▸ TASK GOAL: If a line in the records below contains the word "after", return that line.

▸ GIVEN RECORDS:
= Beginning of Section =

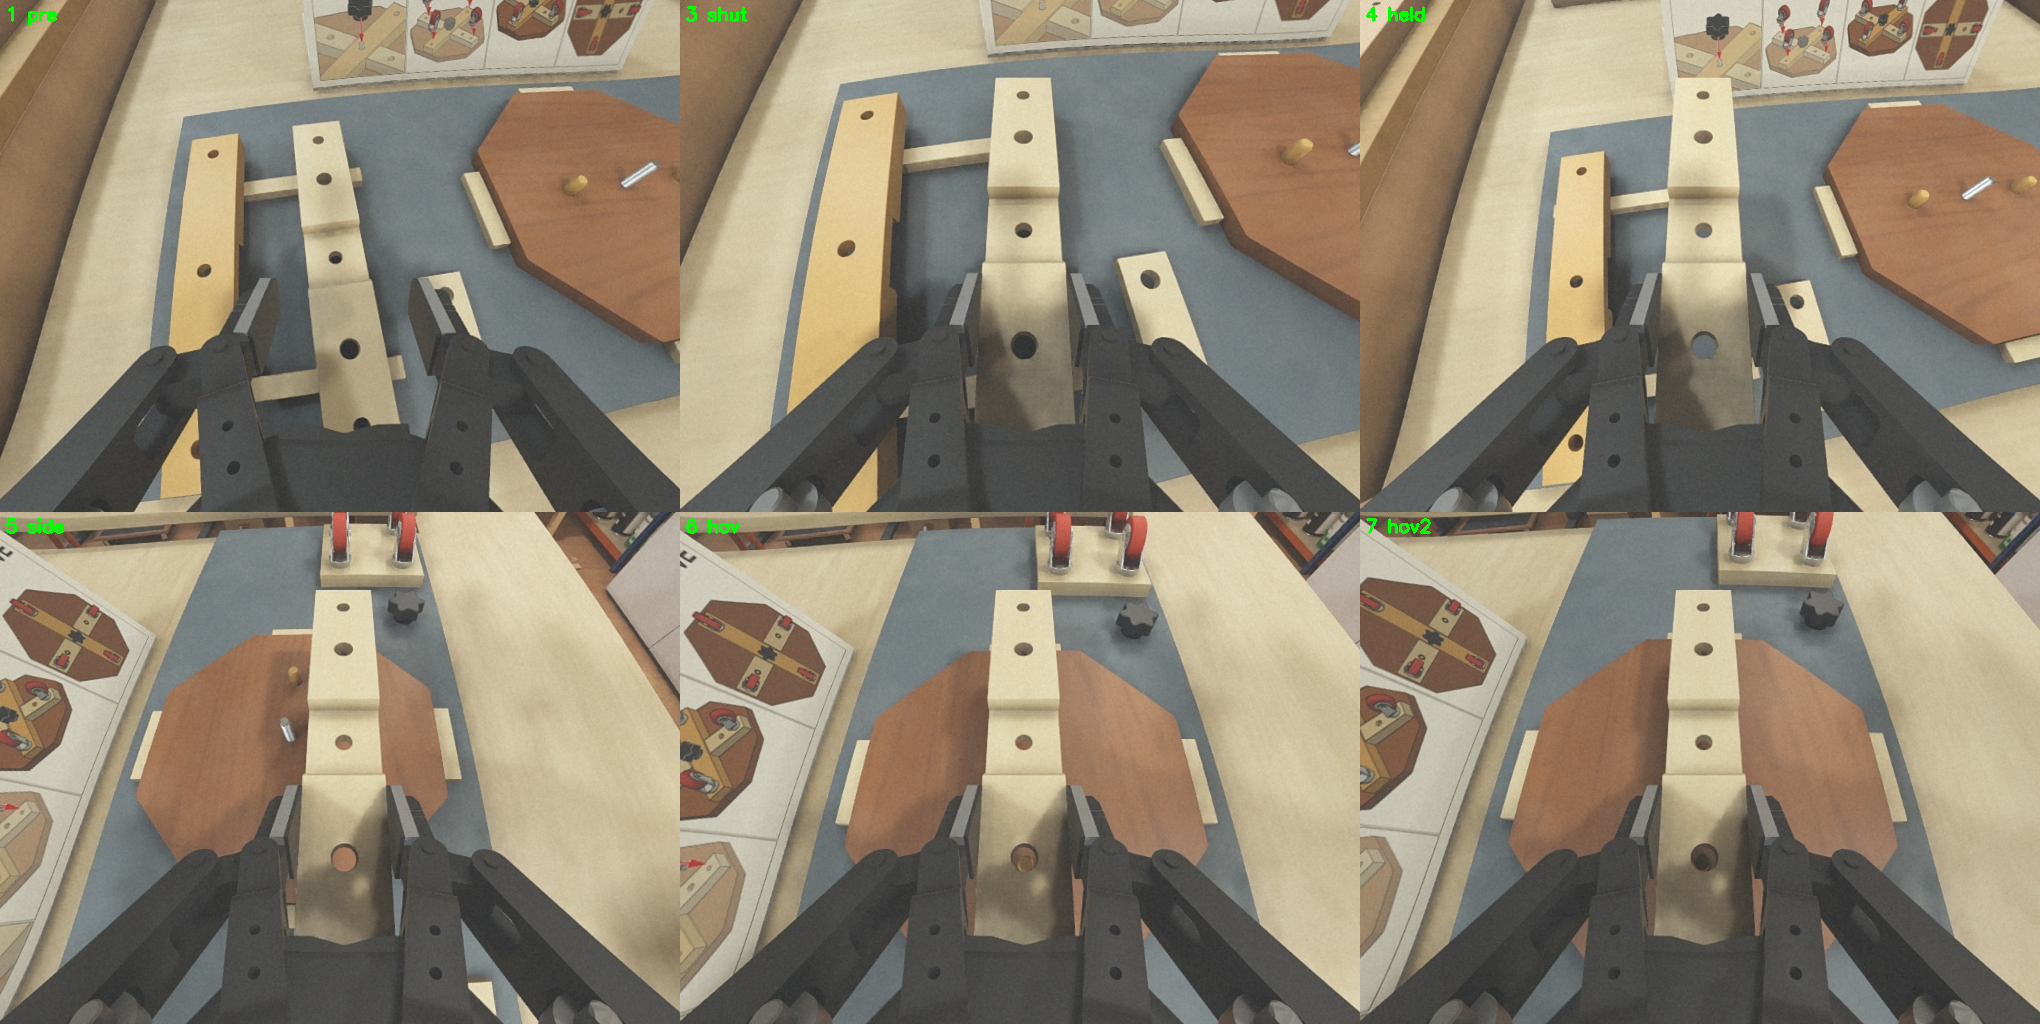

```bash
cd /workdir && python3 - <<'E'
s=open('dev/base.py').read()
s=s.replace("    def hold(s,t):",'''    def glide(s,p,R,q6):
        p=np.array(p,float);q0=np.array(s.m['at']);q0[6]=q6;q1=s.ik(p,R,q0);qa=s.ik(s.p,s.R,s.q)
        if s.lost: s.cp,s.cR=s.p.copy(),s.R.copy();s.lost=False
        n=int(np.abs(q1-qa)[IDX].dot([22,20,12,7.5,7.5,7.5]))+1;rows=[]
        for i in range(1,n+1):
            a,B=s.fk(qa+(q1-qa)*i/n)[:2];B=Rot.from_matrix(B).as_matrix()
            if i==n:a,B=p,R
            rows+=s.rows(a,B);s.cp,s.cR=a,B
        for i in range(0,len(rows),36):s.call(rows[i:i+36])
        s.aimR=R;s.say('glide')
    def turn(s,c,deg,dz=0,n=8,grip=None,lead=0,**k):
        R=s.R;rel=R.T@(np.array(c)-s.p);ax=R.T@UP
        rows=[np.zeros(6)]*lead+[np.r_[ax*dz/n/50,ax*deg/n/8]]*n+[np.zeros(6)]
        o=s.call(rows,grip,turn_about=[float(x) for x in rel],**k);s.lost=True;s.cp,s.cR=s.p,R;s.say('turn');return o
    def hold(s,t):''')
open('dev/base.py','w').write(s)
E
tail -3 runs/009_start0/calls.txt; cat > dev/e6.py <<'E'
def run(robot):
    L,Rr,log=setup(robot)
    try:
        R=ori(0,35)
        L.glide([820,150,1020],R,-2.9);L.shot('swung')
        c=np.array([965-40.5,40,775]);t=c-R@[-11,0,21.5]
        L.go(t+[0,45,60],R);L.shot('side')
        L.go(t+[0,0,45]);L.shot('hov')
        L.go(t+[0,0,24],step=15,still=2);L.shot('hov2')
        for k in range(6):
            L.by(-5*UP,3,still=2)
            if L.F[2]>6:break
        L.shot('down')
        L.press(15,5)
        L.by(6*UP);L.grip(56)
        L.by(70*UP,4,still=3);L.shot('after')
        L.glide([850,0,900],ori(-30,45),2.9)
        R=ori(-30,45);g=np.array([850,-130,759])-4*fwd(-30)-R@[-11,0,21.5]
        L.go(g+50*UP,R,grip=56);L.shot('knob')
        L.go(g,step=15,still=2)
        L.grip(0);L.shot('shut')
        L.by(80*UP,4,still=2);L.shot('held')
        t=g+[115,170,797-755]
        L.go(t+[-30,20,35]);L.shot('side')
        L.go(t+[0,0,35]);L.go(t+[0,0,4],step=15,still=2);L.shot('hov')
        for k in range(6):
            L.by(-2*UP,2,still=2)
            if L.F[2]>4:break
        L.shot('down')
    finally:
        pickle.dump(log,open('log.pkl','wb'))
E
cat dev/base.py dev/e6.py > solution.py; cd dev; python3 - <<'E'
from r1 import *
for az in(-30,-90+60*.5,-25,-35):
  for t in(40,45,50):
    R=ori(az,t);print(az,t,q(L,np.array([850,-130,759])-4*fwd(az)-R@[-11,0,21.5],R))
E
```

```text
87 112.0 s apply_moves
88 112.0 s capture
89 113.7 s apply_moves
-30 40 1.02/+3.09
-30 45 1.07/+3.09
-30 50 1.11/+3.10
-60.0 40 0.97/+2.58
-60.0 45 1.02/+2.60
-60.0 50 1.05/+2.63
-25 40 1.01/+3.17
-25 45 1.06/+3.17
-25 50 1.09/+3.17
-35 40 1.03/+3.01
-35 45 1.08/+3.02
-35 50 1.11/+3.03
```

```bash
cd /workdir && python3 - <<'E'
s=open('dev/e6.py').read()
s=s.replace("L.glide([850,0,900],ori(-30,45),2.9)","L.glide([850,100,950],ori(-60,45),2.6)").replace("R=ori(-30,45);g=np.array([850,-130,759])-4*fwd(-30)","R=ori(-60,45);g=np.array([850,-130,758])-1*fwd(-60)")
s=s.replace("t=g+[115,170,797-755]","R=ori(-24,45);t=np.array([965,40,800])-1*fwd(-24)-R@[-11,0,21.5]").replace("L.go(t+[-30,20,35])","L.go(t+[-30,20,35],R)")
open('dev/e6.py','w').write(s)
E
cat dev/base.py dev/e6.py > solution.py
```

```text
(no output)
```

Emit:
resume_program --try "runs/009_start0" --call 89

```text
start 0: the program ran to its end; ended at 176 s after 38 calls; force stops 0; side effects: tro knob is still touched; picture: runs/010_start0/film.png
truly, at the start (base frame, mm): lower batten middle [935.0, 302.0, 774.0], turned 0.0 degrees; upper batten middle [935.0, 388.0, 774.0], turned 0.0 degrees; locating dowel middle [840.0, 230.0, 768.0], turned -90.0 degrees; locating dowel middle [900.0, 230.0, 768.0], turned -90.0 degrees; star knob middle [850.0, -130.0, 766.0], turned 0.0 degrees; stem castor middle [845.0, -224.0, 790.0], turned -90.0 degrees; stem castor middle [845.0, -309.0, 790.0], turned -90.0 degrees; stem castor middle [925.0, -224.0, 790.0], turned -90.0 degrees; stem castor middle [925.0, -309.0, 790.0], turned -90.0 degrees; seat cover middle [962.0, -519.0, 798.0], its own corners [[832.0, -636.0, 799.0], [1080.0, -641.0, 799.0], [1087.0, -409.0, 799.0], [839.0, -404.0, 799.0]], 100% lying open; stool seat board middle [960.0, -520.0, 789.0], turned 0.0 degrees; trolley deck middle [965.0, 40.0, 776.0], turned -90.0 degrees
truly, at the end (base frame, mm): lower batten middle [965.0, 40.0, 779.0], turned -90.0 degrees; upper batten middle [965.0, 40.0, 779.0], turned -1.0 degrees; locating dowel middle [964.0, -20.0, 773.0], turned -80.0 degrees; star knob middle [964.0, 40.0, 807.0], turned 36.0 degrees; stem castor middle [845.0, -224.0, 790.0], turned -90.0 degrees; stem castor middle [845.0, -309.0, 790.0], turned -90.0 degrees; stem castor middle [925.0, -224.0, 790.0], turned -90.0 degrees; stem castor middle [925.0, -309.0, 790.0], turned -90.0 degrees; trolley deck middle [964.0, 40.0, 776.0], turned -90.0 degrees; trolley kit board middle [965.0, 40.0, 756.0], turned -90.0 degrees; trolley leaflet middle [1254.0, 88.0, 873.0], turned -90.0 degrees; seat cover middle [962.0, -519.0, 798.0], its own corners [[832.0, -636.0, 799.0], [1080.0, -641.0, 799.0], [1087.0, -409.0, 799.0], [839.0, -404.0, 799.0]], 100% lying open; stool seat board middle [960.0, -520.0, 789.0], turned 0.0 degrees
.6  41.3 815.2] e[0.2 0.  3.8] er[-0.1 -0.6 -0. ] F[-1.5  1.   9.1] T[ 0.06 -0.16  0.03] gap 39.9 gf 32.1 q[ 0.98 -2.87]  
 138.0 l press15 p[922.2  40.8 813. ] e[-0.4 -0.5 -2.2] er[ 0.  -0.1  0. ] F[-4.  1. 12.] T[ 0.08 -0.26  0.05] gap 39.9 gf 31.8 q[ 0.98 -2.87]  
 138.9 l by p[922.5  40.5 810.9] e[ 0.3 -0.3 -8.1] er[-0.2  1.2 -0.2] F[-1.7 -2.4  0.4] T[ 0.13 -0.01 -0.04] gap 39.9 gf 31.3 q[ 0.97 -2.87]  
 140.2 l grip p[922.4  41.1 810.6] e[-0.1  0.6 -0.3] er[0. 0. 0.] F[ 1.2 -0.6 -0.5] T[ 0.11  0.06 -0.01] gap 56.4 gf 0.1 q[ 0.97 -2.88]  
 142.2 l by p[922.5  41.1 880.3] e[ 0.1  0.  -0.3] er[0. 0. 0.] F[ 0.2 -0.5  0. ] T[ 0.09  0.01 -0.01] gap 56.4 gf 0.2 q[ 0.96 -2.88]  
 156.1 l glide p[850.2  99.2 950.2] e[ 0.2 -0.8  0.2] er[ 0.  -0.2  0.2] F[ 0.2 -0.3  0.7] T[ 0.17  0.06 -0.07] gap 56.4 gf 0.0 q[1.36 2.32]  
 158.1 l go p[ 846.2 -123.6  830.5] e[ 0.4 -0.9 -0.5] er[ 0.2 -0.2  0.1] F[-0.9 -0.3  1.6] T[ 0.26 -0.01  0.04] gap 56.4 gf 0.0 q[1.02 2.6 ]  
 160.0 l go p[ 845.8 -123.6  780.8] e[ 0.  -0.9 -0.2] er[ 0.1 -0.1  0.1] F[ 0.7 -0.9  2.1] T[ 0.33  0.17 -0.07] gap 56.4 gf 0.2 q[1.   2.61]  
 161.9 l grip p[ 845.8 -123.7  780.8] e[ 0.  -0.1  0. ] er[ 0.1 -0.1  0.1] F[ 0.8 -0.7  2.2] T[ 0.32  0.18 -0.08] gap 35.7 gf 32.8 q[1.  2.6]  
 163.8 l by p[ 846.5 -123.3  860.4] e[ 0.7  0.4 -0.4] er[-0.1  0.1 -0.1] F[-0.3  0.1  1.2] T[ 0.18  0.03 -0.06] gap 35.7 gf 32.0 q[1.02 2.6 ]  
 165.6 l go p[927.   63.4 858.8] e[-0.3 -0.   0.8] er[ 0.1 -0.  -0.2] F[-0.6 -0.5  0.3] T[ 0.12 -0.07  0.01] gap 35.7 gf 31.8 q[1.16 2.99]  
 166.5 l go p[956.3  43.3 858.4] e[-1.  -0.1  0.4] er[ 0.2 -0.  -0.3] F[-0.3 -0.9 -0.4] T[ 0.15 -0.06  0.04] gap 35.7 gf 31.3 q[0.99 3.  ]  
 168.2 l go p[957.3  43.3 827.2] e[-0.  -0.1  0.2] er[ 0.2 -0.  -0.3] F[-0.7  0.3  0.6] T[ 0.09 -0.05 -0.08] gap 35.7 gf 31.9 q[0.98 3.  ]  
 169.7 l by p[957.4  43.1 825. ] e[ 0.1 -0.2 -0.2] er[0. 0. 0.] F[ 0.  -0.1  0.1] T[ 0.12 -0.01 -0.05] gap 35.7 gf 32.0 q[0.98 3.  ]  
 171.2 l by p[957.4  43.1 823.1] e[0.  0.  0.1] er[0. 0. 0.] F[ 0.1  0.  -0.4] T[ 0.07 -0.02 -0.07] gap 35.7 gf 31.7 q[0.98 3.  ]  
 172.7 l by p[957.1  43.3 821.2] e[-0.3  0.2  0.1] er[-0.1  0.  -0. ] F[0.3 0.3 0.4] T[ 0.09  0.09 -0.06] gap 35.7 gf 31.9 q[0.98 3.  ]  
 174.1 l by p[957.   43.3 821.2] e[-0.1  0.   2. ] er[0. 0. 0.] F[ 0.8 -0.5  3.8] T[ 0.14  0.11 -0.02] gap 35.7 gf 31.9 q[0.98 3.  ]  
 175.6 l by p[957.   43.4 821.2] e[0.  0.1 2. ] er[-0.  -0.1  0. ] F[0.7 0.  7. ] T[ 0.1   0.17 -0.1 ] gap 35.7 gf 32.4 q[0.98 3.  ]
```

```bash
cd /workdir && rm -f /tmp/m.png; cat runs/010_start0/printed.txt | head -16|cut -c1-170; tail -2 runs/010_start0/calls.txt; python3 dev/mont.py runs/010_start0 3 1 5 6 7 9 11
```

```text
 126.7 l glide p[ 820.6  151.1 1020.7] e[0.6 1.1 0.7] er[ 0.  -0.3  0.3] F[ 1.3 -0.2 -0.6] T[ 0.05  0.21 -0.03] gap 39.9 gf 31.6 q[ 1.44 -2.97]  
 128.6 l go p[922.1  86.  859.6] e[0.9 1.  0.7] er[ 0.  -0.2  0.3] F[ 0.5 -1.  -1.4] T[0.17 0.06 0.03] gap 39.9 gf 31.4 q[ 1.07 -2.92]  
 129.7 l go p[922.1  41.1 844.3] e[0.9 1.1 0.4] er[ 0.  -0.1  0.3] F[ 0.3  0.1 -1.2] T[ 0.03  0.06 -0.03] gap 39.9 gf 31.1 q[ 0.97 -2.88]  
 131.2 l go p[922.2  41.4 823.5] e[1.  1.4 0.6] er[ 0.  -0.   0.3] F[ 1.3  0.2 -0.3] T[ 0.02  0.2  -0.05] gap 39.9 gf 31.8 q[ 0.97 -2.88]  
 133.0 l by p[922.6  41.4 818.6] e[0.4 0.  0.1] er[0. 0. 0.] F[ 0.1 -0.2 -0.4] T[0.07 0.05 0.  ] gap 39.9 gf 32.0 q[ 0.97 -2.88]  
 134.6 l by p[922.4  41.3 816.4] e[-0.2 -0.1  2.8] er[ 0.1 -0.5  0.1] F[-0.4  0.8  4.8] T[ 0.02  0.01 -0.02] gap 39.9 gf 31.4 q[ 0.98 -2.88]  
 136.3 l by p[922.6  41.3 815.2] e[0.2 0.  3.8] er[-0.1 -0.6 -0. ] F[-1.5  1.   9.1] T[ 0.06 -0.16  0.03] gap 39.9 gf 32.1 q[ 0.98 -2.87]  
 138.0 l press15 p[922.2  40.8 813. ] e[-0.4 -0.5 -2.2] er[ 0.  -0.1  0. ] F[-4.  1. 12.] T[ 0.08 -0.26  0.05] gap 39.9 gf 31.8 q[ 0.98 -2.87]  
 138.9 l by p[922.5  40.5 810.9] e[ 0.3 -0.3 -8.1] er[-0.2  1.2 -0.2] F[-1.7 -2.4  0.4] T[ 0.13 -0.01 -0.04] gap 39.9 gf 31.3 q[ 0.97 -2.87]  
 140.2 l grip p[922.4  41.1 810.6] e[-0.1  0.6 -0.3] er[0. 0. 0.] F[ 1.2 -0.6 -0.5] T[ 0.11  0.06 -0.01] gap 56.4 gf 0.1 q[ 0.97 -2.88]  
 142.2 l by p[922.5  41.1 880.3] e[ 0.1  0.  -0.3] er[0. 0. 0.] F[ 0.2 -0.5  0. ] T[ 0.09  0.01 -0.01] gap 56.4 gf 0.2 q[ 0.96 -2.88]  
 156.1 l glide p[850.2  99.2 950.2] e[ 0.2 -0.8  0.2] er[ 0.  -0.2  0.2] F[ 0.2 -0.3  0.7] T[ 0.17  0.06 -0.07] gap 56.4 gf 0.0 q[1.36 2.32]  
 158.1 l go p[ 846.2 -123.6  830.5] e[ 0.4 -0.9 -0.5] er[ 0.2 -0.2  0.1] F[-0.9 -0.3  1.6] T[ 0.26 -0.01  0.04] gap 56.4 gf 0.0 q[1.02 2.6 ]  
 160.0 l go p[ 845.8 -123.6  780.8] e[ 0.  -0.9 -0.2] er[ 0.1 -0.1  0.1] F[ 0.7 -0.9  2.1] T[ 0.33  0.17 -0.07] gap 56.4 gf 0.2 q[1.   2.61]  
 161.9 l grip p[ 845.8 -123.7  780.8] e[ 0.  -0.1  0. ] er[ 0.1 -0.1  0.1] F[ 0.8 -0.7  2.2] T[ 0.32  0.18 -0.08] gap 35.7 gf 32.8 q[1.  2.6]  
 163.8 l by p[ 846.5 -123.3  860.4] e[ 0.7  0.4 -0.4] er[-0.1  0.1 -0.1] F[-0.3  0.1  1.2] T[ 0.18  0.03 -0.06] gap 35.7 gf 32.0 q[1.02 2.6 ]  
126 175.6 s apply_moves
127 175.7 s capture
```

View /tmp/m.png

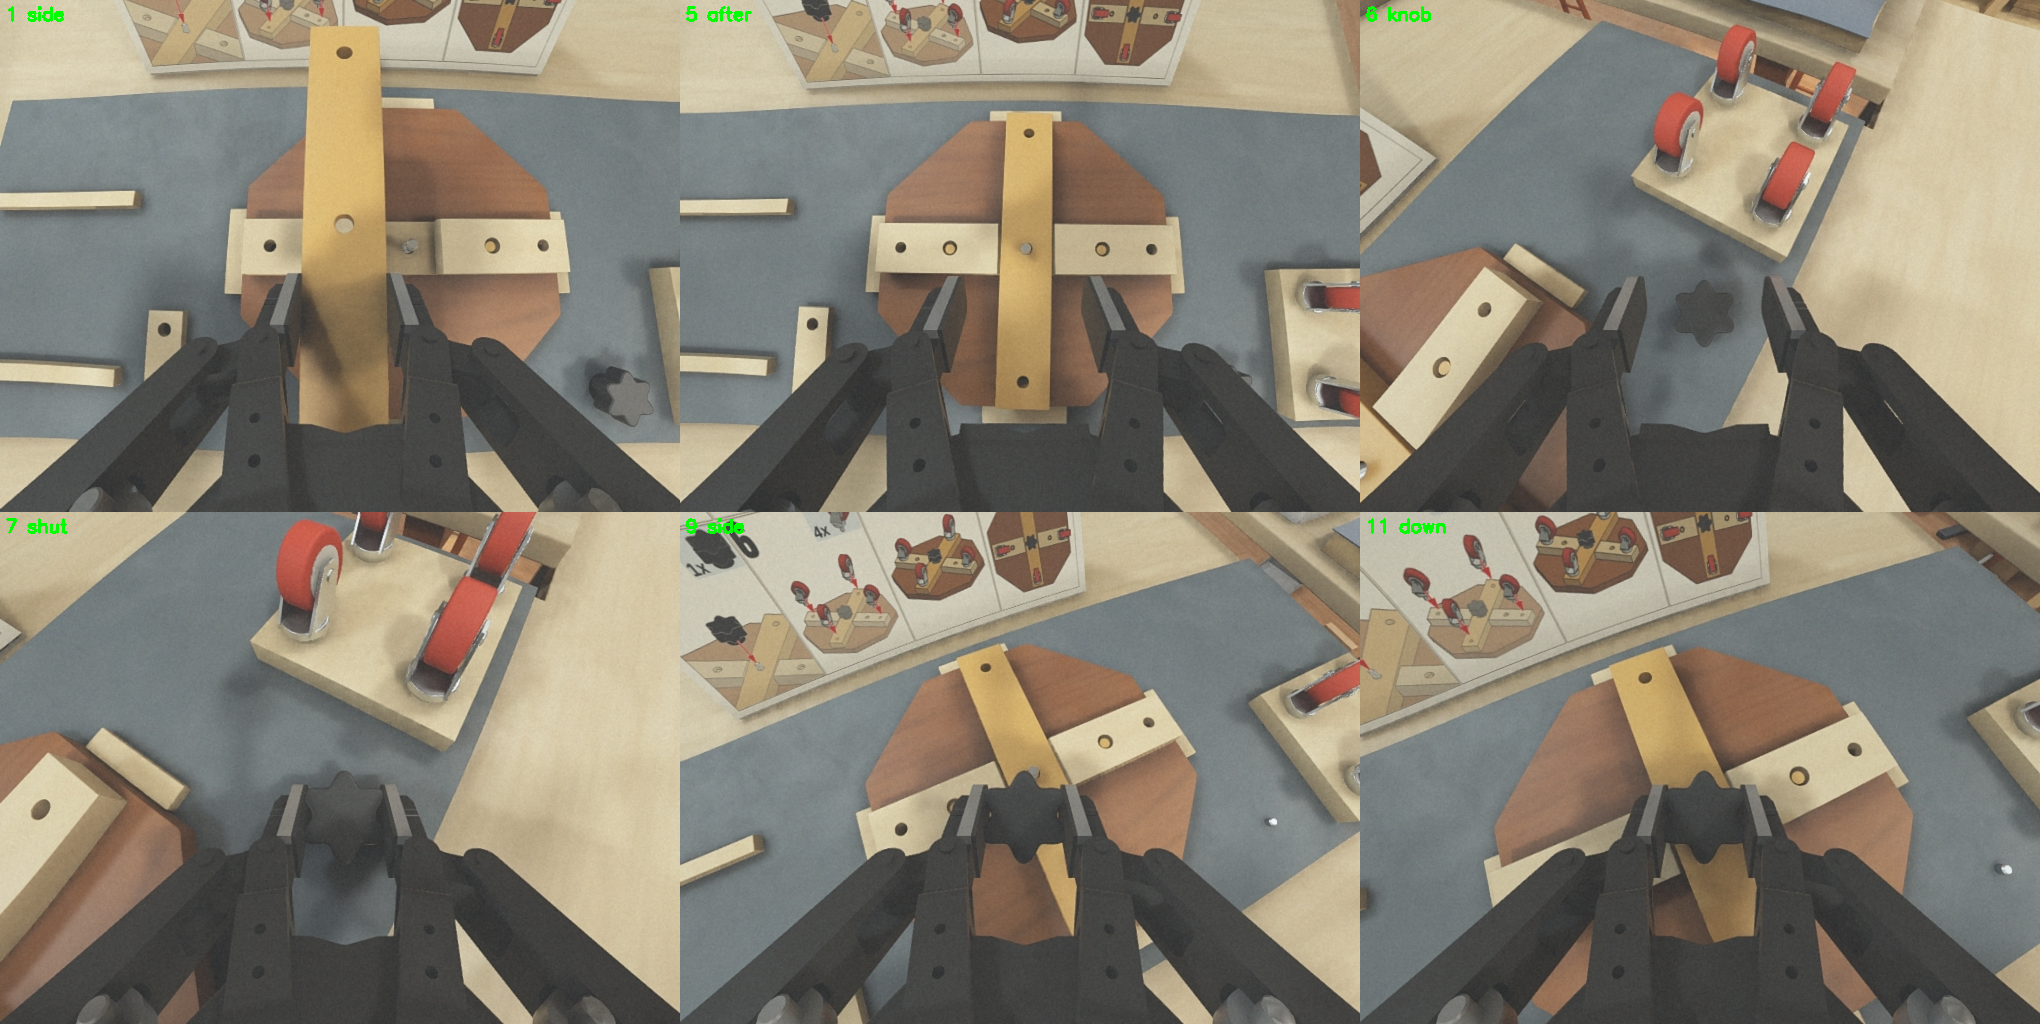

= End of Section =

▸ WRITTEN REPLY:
        L.by(70*UP,4,still=3);L.shot('after')
start 0: the program ran to its end; ended at 176 s after 38 calls; force stops 0; side effects: tro knob is still touched; picture: runs/010_start0/film.png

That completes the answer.